一番大切な“投資インフラ”は、家計の財務大臣である“オバハン”の投資リテラシーを高めること。

 日本は莫大な個人金融資産が生きる投資に向かっていない、と嘆かれて長い年月が経つが、ようやくGPIFの改革など、投資に対する姿勢が変わってきた。しかしより基本的な社会の“投資インフラ”は、資金の出し手である一人一人が投資の基本的な知識を有することである。現実に目を向けてみれば、年金にしても銀行預金にしても、ミューチュアルファンドを買うにしても株や土地に投資するにしても、投資の知識がないままいつの間にか様々な詐欺師の食い物にされている人がほとんどである。

 ここで私が問題意識を感じるのは、日本の家計は主婦であるおばさんや金融資産の大半を持っている高齢者が握っているが、そんな“家計の財布”を握る人々が、投資のなんたるかを学んだことがないということだ。

 そこで、グローバルな金融機関に勤務経験を持ち、金融・投資に精通する私、“ミスター・サスペンダー”は立ち上がり、このような普通のおばさんですら興味を持って投資の勉強をしたくなる啓蒙に乗り出すことにした。

 本コラムの特徴は、その対象読者をド素人中のド素人、そもそも投資になど興味なく、投資の本など絶対に読まない普通のおばさんを対象とした点である。

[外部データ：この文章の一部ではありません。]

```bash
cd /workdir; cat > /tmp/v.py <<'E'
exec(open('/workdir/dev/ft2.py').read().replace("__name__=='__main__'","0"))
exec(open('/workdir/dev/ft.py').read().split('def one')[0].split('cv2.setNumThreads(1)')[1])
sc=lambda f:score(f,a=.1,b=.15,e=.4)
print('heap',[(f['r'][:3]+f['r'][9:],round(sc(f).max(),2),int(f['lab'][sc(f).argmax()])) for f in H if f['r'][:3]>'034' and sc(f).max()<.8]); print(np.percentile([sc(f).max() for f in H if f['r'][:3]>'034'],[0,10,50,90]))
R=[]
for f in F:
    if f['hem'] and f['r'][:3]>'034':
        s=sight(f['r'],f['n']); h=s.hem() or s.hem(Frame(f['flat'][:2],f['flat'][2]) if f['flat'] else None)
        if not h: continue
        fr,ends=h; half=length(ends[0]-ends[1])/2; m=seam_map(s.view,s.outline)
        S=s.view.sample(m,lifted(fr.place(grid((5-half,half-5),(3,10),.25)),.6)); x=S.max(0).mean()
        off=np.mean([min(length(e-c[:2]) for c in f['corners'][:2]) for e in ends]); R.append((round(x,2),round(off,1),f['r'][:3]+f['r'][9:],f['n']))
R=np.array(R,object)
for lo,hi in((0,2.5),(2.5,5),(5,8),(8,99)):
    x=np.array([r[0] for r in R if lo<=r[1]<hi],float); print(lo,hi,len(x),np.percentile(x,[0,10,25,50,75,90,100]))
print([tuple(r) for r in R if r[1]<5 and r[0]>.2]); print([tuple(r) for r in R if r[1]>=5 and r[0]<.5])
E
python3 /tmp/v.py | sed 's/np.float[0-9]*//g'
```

このため、私は自分の知る限り最も経済音痴である身近なオバハン、“ミセス・パンプキン”(私の母。他紙メディアでの人気育児コラムニスト)に登場してもらう。この“普通のオバハンの代表選手”であるミセス・パンプキンにDCFやレバレッジドバイアウト、企業価値やバリュエーションが解るように解説できたら、おおよそ、誰が読んでも理解可能な説明になると思うからだ。

 ここでは「普通のおばさん」に投資の基本を、至極簡単にわかり易くお伝えすることを目標に据える。と同時に、私がグローバル金融で経験してきた投資の教訓を交えつつ、親愛なる「ダイヤモンド・オンライン」の読者といった知的水準の高い皆様にも意義ある内容に仕立て上げるつもりである。

 “朗報!利回り20%のマンションを頭金無しでご購入頂けるチャンスです。ご契約の方には、現在300万円のキャッシュをプレゼントしております”等のトンデモ勧誘に引っ掛かる世の中の困った方達やおばさん達を、一人でも減らすことができれば、本望だ。

 それでは、ミセス・パンプキンをはじめとする“普通のおばさんたち”がファンドマネジャーとして羽ばたくための旅路に、出発することにしよう。